Perhaps this disagreement is because I'm a big believer in dialectics,
that not all conflicts are destructive and that only by encouraging
conflicting ideas to communicate can new, unexpected solutions be
created.
I think the problems you seek to address are not ones of differing
opinion, I believe you are concerned about destructive conflict and
wasting time talking about subjective matters which occur when there is
very little guidance or structure to a community and when it has been
fully inclusive and encouraged to share all of it's opinions and ideas,
no matter how uninformed.
> Much harder is a broadbased thread like "high level goals" or "what is
> beautiful".
On a related note, lots of design qualities are going to be subjective
opinion. We've probably already seen it here. I think destructive
conflict on these matters happens because the designers of the perfect
plan in Canonical consider options and choices of the community to be
distracting to their vision.
Instead of letting the community experiment on it's own, with back end
configuration files and well crafted options to some of the more
requested aspects. Or at least the invitation to patch code so it's more
flexible to be able to include more visions than just one. Even if those
options in the shipped version of Ubuntu tend to reflect the vision of
Canonical than community consensus. At the very least there would be the
ability for differing opinions to differentiate on the parts they
differentiate in vision and work together on parts where the visions
overlap.
It would also help identify new, useful designs which may not be
logical.
I think a more closed list will make it more likely that only one vision
appears in the code, it will make for particularly ridged and inflexible
code designs and few if any divergent options for users. This is only
based on what I've seen so far though, perhaps notifications are a
particularly ridged kind of problem.
Although you do see in other company's software the lack of
configuration options. It's often said that the democratic consensus
process in FOSS makes for a unique kind of application flexibility.
> Besides, I don't think effective design would come from purely
> freeform participation. At the moment, I have final signoff of
> specifications coming from the design team into Ubuntu.
This is the nature of economics, not design. "Them that pays are them
that chooses". It's a similar problem at Red Hat. too many end users are
not able or invited to participate directly in paying for development
and what we end up with is one person signing off on their own vision
with very little pressure to serve end users needs as end users see
them.
I know your a really good guy Mark and you do think of end users. That's
what makes Ubuntu really great and it's what makes the community worth
participating in for me. But the nature of users will change and there
will be many kinds of users to consider and your signing for all of
them.
> There is collaboration and consensus in many elements of the work, but
> to the extent that decisions are taken in that final signoff they are
> final and binding.

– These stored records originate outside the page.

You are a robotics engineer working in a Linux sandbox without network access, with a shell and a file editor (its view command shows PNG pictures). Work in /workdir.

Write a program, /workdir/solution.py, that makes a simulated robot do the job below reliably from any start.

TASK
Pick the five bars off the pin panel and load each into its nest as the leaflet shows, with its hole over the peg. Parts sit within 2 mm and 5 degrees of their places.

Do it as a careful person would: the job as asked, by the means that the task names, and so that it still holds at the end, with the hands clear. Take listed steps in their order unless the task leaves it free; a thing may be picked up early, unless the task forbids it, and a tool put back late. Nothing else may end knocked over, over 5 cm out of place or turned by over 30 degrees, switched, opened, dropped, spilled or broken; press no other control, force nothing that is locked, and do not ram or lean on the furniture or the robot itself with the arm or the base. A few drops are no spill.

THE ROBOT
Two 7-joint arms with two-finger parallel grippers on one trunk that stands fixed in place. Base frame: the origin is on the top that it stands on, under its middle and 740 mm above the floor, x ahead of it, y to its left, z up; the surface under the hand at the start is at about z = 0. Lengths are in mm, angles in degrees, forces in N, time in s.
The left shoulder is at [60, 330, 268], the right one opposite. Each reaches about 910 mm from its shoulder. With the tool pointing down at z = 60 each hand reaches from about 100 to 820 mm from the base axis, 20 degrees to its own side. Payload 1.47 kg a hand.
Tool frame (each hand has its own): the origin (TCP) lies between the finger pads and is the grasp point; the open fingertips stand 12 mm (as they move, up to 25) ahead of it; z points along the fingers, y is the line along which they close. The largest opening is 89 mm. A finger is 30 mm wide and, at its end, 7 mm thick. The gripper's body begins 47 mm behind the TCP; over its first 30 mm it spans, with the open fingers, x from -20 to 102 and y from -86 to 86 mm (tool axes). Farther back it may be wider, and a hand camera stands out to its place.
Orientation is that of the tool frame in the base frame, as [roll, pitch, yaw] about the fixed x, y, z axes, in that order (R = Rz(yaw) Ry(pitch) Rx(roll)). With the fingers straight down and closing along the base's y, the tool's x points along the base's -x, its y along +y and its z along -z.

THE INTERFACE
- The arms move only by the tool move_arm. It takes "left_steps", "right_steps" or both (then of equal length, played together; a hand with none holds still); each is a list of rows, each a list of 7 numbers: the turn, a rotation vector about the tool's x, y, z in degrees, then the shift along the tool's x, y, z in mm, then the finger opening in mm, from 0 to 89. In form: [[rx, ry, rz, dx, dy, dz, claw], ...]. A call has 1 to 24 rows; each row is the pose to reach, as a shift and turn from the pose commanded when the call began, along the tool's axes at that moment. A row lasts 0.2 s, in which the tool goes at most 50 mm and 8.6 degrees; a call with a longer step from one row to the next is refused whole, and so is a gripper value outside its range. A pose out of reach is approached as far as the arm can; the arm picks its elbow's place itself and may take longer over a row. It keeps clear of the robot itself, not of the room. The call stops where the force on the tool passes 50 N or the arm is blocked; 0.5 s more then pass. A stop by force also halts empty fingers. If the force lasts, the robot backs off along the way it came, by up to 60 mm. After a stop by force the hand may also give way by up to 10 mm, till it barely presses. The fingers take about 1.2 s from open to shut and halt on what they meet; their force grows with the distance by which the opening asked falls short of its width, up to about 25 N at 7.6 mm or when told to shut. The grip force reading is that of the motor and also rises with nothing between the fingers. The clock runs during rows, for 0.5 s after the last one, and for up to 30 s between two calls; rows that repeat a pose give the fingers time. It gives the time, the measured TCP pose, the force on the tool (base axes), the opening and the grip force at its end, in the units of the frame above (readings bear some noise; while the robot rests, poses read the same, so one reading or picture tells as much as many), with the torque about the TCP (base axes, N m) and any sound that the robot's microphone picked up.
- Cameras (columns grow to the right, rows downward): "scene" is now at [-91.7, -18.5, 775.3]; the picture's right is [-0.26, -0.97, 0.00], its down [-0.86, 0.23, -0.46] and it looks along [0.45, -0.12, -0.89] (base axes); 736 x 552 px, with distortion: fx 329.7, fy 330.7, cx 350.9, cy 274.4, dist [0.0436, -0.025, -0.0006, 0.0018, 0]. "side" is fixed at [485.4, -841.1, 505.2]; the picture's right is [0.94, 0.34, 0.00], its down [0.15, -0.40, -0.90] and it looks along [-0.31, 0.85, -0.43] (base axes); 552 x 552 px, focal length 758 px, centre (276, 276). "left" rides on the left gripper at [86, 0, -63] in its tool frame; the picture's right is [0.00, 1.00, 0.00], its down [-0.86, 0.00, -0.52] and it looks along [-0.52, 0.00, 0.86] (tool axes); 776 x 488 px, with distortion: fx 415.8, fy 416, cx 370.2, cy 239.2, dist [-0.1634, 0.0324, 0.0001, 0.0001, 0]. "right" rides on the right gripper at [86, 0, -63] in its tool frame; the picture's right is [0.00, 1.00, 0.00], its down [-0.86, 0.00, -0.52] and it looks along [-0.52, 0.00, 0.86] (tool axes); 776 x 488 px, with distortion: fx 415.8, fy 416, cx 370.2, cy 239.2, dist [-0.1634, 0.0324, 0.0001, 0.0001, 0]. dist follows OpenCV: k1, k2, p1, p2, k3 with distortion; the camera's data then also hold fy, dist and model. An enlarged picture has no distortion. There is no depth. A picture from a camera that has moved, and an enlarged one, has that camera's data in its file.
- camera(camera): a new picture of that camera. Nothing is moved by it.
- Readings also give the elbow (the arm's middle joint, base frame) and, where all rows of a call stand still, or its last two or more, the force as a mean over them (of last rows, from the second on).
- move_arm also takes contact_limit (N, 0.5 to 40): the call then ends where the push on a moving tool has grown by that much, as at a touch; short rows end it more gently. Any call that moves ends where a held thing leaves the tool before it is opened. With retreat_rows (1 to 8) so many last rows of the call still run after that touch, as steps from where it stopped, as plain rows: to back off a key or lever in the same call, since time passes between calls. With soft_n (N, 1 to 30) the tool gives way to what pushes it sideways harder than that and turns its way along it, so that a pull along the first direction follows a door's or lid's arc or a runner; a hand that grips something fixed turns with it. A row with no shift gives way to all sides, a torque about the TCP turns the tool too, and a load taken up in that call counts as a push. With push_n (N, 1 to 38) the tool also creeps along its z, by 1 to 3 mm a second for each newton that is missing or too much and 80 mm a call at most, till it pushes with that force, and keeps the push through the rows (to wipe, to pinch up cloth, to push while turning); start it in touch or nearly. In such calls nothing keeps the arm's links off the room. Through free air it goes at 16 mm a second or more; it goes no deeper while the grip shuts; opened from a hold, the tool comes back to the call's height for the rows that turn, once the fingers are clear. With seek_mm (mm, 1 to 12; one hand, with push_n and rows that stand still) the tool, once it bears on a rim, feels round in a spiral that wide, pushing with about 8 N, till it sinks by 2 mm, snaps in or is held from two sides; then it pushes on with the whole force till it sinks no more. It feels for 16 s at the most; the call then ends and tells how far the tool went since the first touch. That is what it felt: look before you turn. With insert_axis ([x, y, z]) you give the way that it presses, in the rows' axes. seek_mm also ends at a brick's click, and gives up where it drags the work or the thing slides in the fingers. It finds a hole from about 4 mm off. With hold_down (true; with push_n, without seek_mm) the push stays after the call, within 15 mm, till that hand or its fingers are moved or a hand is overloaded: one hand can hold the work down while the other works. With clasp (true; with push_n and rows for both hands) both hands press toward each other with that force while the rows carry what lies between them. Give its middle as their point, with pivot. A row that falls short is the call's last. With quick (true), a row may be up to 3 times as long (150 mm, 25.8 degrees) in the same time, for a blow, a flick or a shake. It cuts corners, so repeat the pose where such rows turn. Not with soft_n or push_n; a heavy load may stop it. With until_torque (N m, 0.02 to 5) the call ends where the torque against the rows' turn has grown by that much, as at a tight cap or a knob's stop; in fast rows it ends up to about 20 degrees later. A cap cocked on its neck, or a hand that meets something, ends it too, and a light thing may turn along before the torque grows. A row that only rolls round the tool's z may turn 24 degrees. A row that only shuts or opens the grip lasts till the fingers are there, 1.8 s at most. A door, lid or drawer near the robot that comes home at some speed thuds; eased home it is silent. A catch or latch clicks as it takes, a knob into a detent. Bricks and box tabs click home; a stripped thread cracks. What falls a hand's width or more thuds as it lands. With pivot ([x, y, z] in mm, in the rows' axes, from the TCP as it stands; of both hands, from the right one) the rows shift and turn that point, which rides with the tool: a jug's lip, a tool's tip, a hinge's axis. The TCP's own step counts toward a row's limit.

And that will remain true even when someone else
> takes over from me.
There is a certain difference between the work that is signed off to be
developed by Canonical and the choices made when compiling the defaults
for the distribution.
I think: "It's your money, it's your code to develop"
For choices about the distribution, I'd like to leave that open to the
community technical board.
I believe it'll still be important to consider the kind of consensus we
build in the community and how much of development is done within the
community, as opposed to outside and then transplanted in later with all
the anti-inflammatories required to suppress community rejection.
Conflict during the process is so much more healthier than conflict
after it's finished development.
I hope these thoughts are useful to you Mark.